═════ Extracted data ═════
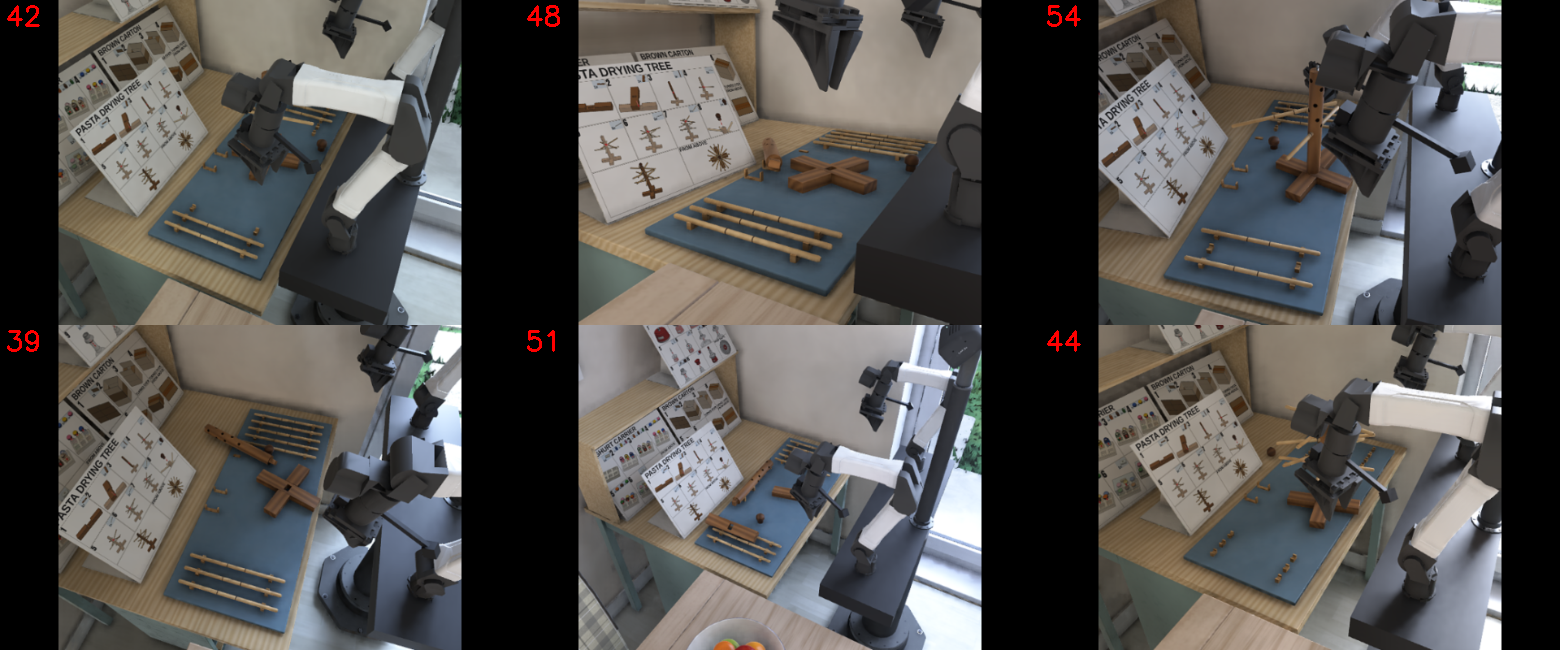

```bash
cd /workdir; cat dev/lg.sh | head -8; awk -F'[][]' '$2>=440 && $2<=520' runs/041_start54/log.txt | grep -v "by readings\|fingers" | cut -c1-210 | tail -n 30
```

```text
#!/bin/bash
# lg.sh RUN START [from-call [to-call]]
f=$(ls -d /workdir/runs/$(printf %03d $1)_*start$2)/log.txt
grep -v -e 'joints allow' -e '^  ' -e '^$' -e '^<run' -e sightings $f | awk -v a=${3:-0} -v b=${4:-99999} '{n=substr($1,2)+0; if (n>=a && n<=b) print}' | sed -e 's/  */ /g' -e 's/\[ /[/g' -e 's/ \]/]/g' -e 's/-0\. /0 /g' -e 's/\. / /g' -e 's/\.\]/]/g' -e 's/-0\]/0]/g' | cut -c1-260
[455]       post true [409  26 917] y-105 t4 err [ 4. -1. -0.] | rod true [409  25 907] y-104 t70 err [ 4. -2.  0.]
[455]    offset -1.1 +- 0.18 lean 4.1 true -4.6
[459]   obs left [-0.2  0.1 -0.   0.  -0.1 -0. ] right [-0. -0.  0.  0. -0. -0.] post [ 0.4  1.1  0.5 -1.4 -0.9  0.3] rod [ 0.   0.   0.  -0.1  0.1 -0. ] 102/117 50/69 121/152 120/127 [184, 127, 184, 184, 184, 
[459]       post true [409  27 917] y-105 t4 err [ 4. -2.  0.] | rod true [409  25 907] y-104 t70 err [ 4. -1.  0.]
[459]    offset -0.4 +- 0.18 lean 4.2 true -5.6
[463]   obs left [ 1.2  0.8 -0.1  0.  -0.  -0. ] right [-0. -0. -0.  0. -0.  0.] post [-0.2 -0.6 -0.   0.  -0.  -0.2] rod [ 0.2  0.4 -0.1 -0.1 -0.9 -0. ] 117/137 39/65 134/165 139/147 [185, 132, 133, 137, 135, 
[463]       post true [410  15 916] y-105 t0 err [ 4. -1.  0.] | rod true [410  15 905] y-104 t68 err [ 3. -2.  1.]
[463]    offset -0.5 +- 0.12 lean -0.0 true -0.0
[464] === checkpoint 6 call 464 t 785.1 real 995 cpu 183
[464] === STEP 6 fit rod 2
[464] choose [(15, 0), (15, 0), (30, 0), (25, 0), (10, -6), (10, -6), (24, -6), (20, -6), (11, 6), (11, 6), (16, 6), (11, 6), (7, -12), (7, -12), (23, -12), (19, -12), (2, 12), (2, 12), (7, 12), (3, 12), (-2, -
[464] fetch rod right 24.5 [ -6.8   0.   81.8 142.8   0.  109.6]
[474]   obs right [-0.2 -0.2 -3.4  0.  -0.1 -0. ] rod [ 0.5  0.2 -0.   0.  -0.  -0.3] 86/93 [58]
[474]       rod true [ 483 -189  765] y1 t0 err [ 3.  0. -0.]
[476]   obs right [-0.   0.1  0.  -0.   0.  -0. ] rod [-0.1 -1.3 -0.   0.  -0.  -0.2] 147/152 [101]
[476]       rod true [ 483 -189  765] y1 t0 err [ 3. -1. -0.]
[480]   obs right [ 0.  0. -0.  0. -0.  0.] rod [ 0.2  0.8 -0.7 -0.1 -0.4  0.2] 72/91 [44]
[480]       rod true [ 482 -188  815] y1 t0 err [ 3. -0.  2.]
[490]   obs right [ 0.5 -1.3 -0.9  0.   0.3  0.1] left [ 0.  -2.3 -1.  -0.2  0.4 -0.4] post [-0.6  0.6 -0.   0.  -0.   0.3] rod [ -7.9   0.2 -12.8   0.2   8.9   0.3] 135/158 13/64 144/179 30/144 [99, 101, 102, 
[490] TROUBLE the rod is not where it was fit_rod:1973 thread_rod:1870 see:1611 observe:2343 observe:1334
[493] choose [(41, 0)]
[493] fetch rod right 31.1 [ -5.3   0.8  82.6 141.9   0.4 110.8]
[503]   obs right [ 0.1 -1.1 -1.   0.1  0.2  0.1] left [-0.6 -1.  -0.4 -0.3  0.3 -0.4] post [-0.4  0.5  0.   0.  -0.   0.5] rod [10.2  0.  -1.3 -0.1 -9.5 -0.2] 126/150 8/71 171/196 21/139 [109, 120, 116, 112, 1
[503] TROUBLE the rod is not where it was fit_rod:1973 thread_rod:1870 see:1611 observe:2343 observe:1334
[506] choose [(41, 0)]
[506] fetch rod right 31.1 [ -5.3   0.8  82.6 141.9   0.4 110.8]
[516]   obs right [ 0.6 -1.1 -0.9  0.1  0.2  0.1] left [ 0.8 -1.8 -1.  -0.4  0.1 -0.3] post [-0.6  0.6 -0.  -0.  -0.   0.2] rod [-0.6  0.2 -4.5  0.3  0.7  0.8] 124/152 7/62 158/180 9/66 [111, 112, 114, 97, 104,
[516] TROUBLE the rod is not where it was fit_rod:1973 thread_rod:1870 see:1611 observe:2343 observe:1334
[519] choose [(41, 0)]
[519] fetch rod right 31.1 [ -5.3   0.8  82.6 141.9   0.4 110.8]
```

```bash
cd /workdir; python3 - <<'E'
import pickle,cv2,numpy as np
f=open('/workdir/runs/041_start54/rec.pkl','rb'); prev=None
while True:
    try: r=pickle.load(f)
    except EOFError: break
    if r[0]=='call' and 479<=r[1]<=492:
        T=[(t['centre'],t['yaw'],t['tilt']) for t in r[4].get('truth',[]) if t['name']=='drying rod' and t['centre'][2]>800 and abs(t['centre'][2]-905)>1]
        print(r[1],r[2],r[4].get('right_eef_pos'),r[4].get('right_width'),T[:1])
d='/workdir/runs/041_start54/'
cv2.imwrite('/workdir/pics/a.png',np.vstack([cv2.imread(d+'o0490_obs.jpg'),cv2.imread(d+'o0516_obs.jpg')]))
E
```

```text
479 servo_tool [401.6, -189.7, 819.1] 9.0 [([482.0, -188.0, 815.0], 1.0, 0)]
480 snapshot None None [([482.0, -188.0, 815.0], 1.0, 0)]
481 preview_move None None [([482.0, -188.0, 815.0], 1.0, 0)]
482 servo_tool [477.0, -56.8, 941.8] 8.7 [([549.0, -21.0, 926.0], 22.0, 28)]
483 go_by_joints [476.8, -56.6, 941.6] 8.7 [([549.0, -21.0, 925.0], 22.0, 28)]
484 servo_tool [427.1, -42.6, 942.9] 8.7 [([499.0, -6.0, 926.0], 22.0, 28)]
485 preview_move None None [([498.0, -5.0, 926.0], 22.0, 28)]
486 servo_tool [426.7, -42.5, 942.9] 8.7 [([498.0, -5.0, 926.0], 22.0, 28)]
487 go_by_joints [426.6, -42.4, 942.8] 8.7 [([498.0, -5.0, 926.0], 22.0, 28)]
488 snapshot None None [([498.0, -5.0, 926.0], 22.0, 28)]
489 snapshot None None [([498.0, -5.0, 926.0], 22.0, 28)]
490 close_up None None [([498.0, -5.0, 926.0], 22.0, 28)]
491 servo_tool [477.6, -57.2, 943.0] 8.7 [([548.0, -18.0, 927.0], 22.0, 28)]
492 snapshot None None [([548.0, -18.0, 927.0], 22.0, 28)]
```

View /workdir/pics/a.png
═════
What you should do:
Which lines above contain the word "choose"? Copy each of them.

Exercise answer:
[464] choose [(15, 0), (15, 0), (30, 0), (25, 0), (10, -6), (10, -6), (24, -6), (20, -6), (11, 6), (11, 6), (16, 6), (11, 6), (7, -12), (7, -12), (23, -12), (19, -12), (2, 12), (2, 12), (7, 12), (3, 12), (-2, -
[493] choose [(41, 0)]
[506] choose [(41, 0)]
[519] choose [(41, 0)]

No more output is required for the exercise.